In 1952, Pioneer purchased 146 elevators when the Western Grain Elevator Company was sold; Federal Grain also took some of Western's elevators.

In 1953, Pioneer acquired another twenty-two elevators of the Independent line.

In 1972, when Federal was sold in 1972, Pioneer became the largest private grain company.

In 1979, a 112,000-tonne Pioneer Grain port terminal was officially opened in Vancouver. It was capable of loading ships at 140,000-bushels per hour.

In the 1990s, Richardson Pioneer built numerous concrete grain terminals across the prairies. These modern facilities were much larger and more efficient than the old wooden elevators. Most wooden elevators were closed and have since been torn down. In 1994 the first terminal was constructed at Glossop, Manitoba. Terminals were also constructed at Lamont, Carseland, Swift Current, North Battleford, Lloydminster, Saskatoon, Melfort, Tisdale, Southey, Balgonie, Weyburn, Whitewood, Foam Lake, Brunkild, Brandon.

In 2005, a large growth and acquisition process began in 2005 with the purchase of 4 terminals from ConAgra Foods and 4 adjoining crop input centres were purchased from United Agri Products in 2006.

In 2007, James Richardson International was involved in a bidding war with Saskatchewan Wheat Pool over the purchase of Agricore United in 2007. Although unsuccessful, through the deal Richardson acquired grain elevators in Manitoba, Saskatchewan, and Alberta, and was paid a $35 million termination fee from Agricore.

In a 2008, Rebranding, James Richardson International was rebranded as Richardson International and Pioneer Grain became Richardson Pioneer.

From 2010 to 2012, Richardson Pioneer continued to expand the Western Canadian footprint with the purchase of 5 crop input centres and 1 grain terminal in Alberta plus 3 crop input centres and 1 grain terminal in Saskatchewan. The Saskatchewan purchases were all part Northeast Terminals a local farmer owned facility.

In March 2012, Richardson International along with Glencore and Agrium announced they were purchasing Viterra in a 3-way split of that company. Richardson would acquire 19 grain elevators, the oat and wheat milling business
in Canada and the US, a terminal in Thunder Bay and a share of Cascadia terminal in Vancouver. This deal closed May 1, 2013.

In 2013, Richardson Pioneer celebrated their 100th year with celebrations across Western Canada.

From 2013 to 2016, the company constructed new terminals were constructed in Estevan, Dauphin along with a large addition to the Vancouver export facility.

In 2017, the company acquired Crop First Agro in Grenfell, SK, as well as European Oat Millers in Bedford, England; becoming Richardson Milling UK. Richardson International's first mill outside of North America.

===Richardson Oilseeds and Richardson Milling===

In 1999, Canbra Foods in Lethbridge was acquired.

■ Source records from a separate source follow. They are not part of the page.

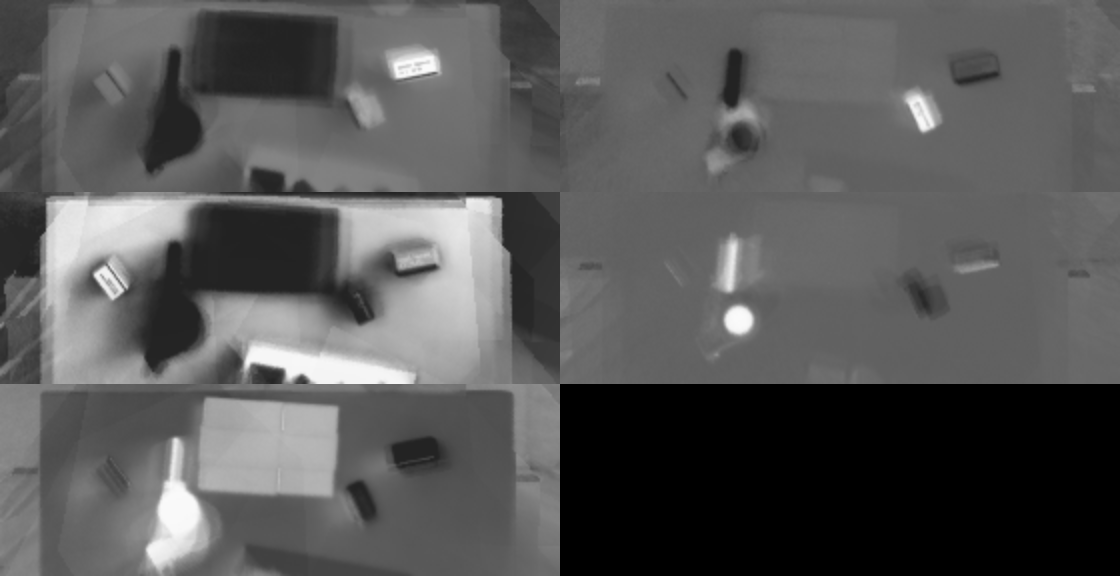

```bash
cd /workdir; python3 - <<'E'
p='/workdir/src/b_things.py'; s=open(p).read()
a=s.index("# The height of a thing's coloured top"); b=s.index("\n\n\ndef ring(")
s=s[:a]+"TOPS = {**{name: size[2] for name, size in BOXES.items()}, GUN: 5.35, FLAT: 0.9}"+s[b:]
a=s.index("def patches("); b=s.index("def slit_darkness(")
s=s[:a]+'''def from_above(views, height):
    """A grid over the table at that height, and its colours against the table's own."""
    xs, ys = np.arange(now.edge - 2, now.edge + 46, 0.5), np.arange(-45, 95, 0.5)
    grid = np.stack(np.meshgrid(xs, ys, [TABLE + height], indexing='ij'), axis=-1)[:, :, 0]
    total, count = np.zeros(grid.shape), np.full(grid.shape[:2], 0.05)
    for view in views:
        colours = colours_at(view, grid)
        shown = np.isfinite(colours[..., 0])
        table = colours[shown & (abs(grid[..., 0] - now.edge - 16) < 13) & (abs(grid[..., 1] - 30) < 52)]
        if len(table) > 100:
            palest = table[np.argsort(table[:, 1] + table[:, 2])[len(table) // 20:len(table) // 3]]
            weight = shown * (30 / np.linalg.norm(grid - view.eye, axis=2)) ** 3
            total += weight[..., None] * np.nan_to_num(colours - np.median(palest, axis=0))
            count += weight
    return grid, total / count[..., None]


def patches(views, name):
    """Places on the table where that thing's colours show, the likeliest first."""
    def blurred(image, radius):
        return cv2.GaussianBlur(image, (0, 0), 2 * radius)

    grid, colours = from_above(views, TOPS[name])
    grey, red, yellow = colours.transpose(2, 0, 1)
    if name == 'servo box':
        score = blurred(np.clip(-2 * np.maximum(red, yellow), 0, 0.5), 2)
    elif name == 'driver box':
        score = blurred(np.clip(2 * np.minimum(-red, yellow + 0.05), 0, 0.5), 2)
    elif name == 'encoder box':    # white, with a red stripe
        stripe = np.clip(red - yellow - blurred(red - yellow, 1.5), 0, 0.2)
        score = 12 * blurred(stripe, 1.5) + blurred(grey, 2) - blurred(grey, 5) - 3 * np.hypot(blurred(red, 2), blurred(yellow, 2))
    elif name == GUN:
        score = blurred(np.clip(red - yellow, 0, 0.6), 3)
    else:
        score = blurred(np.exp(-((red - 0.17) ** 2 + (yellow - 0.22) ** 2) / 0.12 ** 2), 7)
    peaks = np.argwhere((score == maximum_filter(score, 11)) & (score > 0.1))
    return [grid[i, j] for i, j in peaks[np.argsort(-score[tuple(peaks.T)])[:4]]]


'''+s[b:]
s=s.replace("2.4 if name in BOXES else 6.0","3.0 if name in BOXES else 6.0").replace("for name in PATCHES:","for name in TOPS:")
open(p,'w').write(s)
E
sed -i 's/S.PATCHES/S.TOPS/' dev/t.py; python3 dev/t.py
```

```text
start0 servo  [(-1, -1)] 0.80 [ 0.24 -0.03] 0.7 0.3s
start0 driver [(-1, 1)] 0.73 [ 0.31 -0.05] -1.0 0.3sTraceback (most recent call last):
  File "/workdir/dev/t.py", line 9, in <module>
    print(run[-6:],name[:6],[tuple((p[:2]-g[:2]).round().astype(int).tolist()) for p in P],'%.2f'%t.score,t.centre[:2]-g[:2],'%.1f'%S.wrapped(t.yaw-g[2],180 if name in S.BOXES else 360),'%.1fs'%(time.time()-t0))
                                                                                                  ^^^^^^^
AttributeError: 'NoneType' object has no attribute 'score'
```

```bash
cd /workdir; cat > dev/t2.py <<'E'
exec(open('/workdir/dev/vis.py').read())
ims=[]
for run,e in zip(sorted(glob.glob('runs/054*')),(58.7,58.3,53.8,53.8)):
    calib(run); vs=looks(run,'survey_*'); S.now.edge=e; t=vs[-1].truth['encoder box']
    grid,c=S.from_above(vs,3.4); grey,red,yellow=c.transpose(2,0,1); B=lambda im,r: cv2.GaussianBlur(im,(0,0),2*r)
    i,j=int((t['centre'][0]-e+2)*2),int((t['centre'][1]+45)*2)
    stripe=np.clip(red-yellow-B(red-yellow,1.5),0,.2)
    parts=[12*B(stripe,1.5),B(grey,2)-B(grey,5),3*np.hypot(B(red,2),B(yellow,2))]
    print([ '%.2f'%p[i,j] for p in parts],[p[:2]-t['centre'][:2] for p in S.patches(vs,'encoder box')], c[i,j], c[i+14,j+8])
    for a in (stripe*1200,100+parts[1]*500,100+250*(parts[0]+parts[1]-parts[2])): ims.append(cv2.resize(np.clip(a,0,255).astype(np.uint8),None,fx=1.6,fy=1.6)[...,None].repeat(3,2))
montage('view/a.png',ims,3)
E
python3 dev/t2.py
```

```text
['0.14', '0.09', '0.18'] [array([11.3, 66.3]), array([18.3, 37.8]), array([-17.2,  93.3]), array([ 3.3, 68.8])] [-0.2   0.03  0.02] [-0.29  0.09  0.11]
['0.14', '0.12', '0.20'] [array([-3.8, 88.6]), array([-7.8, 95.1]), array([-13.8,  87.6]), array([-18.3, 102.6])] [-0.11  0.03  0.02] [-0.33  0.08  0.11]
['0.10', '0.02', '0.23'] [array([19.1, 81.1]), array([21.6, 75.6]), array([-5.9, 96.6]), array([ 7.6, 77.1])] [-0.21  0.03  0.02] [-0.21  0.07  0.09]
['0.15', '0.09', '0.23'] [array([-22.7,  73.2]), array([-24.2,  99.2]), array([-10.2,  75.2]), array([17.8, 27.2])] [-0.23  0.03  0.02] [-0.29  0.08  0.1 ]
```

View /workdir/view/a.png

Canola crushing as well as packaging oils and margarine happen here. The Canola Harvest brand is Richardson's retail brand of products.

In 2008, Canbra Foods was rebranded. The canola crushing operations became known as Richardson Oilseeds and the food manufacturing business became known as Richardson Nutrition.

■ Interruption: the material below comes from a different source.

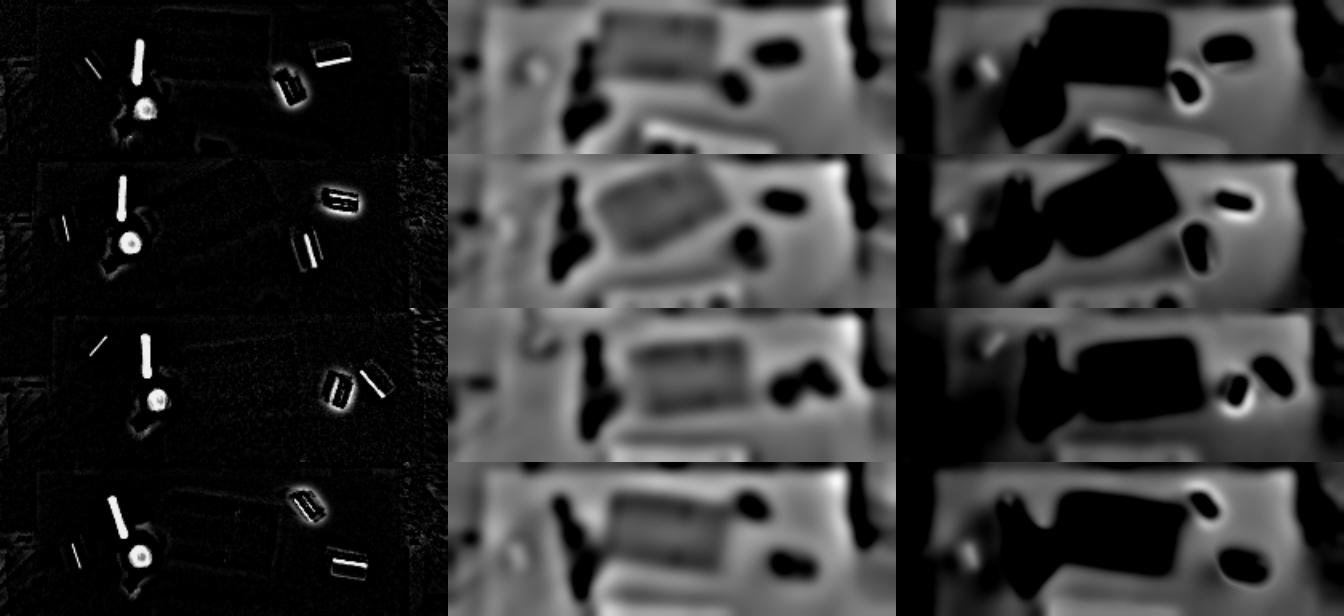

Richardson Oilseeds opened a new canola crushing plant in Yorkton, Saskatchewan in July 2010. At the time of opening this plant was designed for 2,300 mt per day. In 2014, an expansion will be completed for 3,000 mt per day to be processed.

In 2011, Richardson Nutrition purchased Innovative Foods in Mississauga, Ont and Sussex, New Brunswick to further expand its canola oil packaged goods business. An $15 million expansion of the packaging plant in Lethbridge was started this same year.

On May 1, 2013, a new division was formed as part of the Viterra transaction — Richardson Milling.

In June 2015, Richardson purchased Golden Gate Margarine — a retail packaging business based on Oakville, Ontario adding to the Richardson Nutrition locations.